Rhetorically, obviously.
(Two makes a motif. Or was it three?)
Two choices:
I continue the rhyme to drill deeper into the conceit,
or
I break the rhyme and just speak.
You should know what I chose,
because the choice was made before I gave you the choice, which is exactly what life feels like presently,
or is it just everybody?
The vague, sometimes, contains universality.
There's one last consideration I have to remember,
(notice above, just a small bit of consideration for you,
your time,
and mine,
the ‘one’ above is meant to tell you that there's not too much more left — or I'm bored —
or my daughter or wife or cats require my attention,
or just, like, chores) —
Where was I? is a lazy way to reacquaint the audience with the point you were trying to make after a tangent,
but, personally, I'd like to think of you more intelligently and assume
that you remember that I was talking about remembering the one last consideration of this
hyper-specific poem,
which, I think, I just restated extremely...
longwindedly.
Is this poem even about what you said it would be?
I have to remember to consider that you and me,
you will never read poetry the same as she, or he or me or they or we;
he said provocatively;
deliberately.
(Provocation is never something done accidentally.)
Like that sentence, planned;
what were the parenthesis for, then?
(Well, then, they were employed to make a larger point from a distance like a drive-by sniper shot, which, honestly, shouldn't be taken too seriously, because its main use there was to use them here for this definition to really build the tension before the last bit below, to provide some space for tension to bloom from the seed of the stanza before.
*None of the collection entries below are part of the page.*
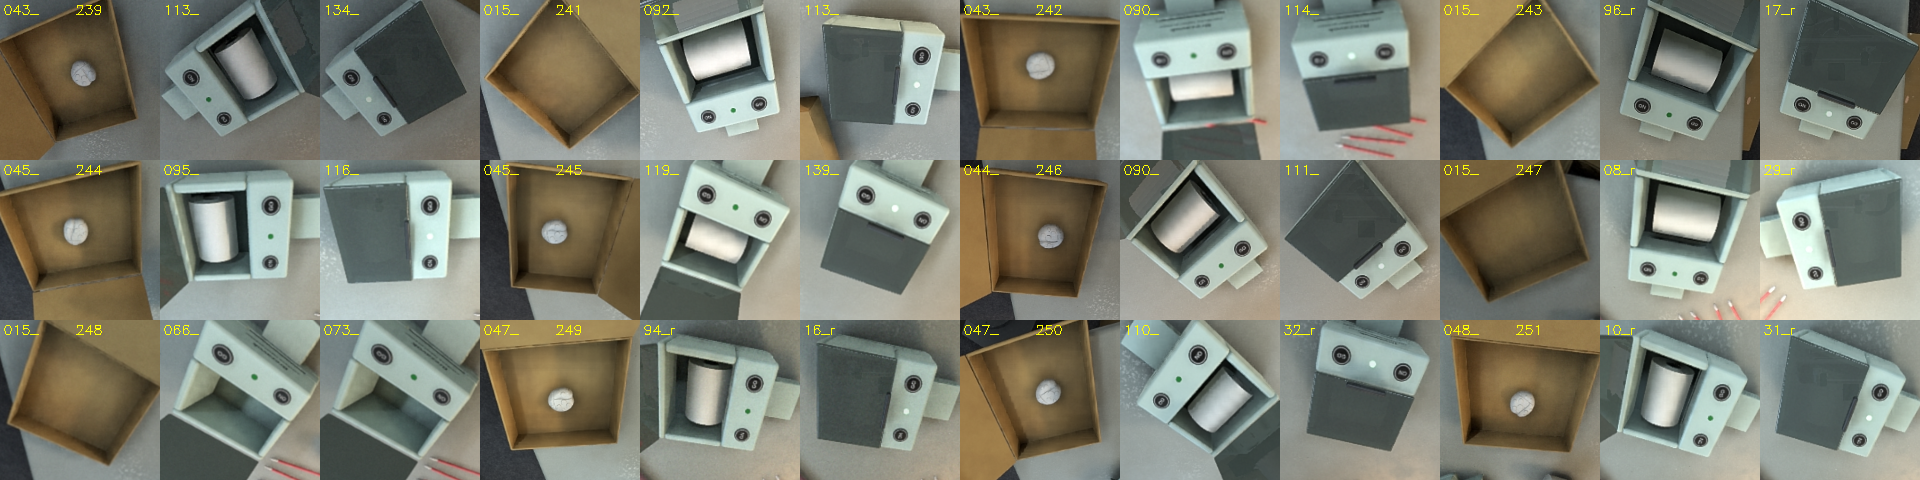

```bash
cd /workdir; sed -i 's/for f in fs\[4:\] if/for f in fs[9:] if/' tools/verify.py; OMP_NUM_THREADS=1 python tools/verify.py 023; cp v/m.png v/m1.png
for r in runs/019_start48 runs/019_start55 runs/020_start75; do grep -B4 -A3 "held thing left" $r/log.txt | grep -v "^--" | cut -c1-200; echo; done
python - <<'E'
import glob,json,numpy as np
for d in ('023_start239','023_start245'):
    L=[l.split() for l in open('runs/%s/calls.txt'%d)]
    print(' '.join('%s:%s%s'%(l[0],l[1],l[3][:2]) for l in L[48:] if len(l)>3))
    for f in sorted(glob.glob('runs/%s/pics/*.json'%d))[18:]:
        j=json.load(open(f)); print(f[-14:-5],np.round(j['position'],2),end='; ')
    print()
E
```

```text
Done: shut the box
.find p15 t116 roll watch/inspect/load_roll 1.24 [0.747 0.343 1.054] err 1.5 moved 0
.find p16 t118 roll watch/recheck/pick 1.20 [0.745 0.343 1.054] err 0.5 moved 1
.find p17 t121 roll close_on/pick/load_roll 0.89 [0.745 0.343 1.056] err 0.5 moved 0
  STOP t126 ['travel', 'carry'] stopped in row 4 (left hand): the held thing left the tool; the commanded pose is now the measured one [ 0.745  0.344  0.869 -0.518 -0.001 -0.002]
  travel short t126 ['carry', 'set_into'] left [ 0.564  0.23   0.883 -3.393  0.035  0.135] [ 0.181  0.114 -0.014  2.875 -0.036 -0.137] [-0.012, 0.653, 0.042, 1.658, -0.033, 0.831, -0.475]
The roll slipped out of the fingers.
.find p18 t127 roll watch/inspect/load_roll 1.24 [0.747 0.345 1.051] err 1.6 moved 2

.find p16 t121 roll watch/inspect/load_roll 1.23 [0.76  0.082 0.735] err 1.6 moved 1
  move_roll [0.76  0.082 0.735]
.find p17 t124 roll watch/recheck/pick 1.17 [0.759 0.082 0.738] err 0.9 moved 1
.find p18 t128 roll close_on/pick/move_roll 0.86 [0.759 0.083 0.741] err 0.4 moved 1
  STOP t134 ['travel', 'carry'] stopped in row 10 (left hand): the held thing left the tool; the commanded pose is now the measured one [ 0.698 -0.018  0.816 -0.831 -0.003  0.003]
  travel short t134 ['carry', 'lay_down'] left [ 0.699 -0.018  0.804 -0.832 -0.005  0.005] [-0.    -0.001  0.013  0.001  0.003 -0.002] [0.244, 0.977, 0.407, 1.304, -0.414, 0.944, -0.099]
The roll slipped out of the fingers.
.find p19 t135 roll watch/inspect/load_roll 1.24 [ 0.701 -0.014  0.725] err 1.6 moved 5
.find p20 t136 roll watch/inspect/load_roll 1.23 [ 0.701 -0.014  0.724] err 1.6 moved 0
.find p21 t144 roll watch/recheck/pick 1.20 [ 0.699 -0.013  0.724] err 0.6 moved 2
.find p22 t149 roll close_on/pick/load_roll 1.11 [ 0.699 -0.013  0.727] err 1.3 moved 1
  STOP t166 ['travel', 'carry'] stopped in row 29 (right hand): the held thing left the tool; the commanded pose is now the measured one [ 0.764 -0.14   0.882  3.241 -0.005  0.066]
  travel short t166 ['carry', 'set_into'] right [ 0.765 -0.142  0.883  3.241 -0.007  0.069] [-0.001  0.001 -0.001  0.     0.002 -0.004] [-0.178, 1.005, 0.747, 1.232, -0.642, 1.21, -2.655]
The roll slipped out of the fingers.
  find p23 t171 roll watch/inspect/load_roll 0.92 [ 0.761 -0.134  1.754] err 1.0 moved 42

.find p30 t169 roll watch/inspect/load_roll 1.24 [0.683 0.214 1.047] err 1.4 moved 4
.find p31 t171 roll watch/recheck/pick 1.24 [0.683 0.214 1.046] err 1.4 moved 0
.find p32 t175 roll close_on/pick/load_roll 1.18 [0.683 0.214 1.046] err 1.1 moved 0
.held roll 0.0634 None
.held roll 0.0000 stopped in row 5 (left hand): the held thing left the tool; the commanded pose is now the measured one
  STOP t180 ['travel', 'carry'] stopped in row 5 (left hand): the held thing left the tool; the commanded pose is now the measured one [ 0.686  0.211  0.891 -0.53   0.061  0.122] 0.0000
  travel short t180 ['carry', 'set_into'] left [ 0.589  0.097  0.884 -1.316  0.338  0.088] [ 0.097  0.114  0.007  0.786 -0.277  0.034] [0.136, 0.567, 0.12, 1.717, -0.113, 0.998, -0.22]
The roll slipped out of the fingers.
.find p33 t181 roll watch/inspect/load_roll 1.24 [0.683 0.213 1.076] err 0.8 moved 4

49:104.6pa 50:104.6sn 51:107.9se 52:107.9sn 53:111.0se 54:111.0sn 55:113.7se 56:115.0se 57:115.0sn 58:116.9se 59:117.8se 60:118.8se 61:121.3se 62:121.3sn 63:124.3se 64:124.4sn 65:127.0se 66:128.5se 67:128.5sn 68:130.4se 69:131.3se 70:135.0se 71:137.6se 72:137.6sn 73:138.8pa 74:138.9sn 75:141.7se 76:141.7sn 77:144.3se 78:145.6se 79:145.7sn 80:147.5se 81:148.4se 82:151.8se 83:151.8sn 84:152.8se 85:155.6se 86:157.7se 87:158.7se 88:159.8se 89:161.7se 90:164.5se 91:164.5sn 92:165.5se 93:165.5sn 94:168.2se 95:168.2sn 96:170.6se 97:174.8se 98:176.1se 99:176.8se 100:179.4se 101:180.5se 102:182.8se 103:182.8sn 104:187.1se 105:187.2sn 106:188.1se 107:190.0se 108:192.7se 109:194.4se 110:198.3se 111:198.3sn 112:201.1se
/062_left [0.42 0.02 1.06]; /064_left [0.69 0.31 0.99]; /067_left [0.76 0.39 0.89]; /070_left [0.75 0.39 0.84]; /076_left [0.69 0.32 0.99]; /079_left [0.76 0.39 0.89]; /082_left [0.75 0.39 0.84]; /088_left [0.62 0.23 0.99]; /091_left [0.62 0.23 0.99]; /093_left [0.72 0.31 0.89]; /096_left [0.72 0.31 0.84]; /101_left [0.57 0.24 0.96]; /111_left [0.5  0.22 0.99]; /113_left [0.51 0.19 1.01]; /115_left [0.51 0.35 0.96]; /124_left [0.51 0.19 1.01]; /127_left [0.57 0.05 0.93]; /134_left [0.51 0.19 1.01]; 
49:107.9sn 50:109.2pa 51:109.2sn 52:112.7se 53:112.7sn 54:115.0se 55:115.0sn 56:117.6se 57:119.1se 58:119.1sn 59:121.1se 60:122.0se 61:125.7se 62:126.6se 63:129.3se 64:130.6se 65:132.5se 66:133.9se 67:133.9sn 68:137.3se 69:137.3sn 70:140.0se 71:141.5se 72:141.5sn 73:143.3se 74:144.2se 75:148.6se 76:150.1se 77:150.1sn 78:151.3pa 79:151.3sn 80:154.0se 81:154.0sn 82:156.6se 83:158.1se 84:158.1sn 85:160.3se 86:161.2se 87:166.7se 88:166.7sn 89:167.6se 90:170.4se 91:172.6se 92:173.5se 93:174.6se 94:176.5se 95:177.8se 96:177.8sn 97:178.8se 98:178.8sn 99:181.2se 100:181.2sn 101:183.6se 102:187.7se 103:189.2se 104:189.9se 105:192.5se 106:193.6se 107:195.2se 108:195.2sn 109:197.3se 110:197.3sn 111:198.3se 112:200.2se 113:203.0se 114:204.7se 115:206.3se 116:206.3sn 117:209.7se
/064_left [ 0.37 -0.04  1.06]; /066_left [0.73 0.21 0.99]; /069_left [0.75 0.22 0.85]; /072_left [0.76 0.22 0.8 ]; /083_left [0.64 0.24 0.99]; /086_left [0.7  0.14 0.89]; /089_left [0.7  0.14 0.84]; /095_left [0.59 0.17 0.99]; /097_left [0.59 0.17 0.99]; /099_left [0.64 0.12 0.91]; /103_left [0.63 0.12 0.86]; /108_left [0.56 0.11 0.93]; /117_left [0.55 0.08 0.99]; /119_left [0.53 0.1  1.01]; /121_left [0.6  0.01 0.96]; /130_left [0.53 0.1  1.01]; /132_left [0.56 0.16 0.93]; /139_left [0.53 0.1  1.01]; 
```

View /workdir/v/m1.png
In the final edit, of course, I guarantee this bit will be deleted, forgotten, but then how are you reading this? you ask with remorse, don’t deny it; I added it back just before, don’t tell my editor, like I can afford an editor —
she's awake, time to go.
Convenient, I know.)
Where was I?
he said lazily,
but since we talked about this earlier,
this whole thing, writing, it's a conversation,
this endeavor
to understand,
and be understood,
remember?
Was it lazy, or did I plan it?
Motif or amateurish?
Unfortunately,
so very little happens spontaneously,
except maybe cowardice,
or bravery,
but never defeat.
Defeat takes real work.
Defeat is every day that isn’t a victory.
I wrote that sentence times one hundred twenty-three and each one above that one more,
one hundred twenty-four,
and, if I could,
and I can,
and I do,
I’d delete everything I’ve ever done and write it again,
for you;
then revise more.
That period there is the penultimate;
second-to-last like our generation,
it seems,
maybe,
doesn’t get much bigger than planetary,
while, last I checked, that planet’s the same one that pulls both our feet with gravity,
unless gravity is depleted, too,
things move so fast when you close your eyes and plug your ears and go to sleep,
one term, only, you say while hoping for two;
what did I say this would be?
Hyper-specific poetry?
What a cheat;
that describes each and every poem you'll ever read,
and each and every person you’ll ever meet;
consider each equally;
remember, though, forgiveness isn’t free,
this is the last line of the poem, which, normally, would have been the line above, but sometimes the lack of rules and conventions becomes its own rubric,
however figuratively;
I’m trapped in the specificity of vaguery.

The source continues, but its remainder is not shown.